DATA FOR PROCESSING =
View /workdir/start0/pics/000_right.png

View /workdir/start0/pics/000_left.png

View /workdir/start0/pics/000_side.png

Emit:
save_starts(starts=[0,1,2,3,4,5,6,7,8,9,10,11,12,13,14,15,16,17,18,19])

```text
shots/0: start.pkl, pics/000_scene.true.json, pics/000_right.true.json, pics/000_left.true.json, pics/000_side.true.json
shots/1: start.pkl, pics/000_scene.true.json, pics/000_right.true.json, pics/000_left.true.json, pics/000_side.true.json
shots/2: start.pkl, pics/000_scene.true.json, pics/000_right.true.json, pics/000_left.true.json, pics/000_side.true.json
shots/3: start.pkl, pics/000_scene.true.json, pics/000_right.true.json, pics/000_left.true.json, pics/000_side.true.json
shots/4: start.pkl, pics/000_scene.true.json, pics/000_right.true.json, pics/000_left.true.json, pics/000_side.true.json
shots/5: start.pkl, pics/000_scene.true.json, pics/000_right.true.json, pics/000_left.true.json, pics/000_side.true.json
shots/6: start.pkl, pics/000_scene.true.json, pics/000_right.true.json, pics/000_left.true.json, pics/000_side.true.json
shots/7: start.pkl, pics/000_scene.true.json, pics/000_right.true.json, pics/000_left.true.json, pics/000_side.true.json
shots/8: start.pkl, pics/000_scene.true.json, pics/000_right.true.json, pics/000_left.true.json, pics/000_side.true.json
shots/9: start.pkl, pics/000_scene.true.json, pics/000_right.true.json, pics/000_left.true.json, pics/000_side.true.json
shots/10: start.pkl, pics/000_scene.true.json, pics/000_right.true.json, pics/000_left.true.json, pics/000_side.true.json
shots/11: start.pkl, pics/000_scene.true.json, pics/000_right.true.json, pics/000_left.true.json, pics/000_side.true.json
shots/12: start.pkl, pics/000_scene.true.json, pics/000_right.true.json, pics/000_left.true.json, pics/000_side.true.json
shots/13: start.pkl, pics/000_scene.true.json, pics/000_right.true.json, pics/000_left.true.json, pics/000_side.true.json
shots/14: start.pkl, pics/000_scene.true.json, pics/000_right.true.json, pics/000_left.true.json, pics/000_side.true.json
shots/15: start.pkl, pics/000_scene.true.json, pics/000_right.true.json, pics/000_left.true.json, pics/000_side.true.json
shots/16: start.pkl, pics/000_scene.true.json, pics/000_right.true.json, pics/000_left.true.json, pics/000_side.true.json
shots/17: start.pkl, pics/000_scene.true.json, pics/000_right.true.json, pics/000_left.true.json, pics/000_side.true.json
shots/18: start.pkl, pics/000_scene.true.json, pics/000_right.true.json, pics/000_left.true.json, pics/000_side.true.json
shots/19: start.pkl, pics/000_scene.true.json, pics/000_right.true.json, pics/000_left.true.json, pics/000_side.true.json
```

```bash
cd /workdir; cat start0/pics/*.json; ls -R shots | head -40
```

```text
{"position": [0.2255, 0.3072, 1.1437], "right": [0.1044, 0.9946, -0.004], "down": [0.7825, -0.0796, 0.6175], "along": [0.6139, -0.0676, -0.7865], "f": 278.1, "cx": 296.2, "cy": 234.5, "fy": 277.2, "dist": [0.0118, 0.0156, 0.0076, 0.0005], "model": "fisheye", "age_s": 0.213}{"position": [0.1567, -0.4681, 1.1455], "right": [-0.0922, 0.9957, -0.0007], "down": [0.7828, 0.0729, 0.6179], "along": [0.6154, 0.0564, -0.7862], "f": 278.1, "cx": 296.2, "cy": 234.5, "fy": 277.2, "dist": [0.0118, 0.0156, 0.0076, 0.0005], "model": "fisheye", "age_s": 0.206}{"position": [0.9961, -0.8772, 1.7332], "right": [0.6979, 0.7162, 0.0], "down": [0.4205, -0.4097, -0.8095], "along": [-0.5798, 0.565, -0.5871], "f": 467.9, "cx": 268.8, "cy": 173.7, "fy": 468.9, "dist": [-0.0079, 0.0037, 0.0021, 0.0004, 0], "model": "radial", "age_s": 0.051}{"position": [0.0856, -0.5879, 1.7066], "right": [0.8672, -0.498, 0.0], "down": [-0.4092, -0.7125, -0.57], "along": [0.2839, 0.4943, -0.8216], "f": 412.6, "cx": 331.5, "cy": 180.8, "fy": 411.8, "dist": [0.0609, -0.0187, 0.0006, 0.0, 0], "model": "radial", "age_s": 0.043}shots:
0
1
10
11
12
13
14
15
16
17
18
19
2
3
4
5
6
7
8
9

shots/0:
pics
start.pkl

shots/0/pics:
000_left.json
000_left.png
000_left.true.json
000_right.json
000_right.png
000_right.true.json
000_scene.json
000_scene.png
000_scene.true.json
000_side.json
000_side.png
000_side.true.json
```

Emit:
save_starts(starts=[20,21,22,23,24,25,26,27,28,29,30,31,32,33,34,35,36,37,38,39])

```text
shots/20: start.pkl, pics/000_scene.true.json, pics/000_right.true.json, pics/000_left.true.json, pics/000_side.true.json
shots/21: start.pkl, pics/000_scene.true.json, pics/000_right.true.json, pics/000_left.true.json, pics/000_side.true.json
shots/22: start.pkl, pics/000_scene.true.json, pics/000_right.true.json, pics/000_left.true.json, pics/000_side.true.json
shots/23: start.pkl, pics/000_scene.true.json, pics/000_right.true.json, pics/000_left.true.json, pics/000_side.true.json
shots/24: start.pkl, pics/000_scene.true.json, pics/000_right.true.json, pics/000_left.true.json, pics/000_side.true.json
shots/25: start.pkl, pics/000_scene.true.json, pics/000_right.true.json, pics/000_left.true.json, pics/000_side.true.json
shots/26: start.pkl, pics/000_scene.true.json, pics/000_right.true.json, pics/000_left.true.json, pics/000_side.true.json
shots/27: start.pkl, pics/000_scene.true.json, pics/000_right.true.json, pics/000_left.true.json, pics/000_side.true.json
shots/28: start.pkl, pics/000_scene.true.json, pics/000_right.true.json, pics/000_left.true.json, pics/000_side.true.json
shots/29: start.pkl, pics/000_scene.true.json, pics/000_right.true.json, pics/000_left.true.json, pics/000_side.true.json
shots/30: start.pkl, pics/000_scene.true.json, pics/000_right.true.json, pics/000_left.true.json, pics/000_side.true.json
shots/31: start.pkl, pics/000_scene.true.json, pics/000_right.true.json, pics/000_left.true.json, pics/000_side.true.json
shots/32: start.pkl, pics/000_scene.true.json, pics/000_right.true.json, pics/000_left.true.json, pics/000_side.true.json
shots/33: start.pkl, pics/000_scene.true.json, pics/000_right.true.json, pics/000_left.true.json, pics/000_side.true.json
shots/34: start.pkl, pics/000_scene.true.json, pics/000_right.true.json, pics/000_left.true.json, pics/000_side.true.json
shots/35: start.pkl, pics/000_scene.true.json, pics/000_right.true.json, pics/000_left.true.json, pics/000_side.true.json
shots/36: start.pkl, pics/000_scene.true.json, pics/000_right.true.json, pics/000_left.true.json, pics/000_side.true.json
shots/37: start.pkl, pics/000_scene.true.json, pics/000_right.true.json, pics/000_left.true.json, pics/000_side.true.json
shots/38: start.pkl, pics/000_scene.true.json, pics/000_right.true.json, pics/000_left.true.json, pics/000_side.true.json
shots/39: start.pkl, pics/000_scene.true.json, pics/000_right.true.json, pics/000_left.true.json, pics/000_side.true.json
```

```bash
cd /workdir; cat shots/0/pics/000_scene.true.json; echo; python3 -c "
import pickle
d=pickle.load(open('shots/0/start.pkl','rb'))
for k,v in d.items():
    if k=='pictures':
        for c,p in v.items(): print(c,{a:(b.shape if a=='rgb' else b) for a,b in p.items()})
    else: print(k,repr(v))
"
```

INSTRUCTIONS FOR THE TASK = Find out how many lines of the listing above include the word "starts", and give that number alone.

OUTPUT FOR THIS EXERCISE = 2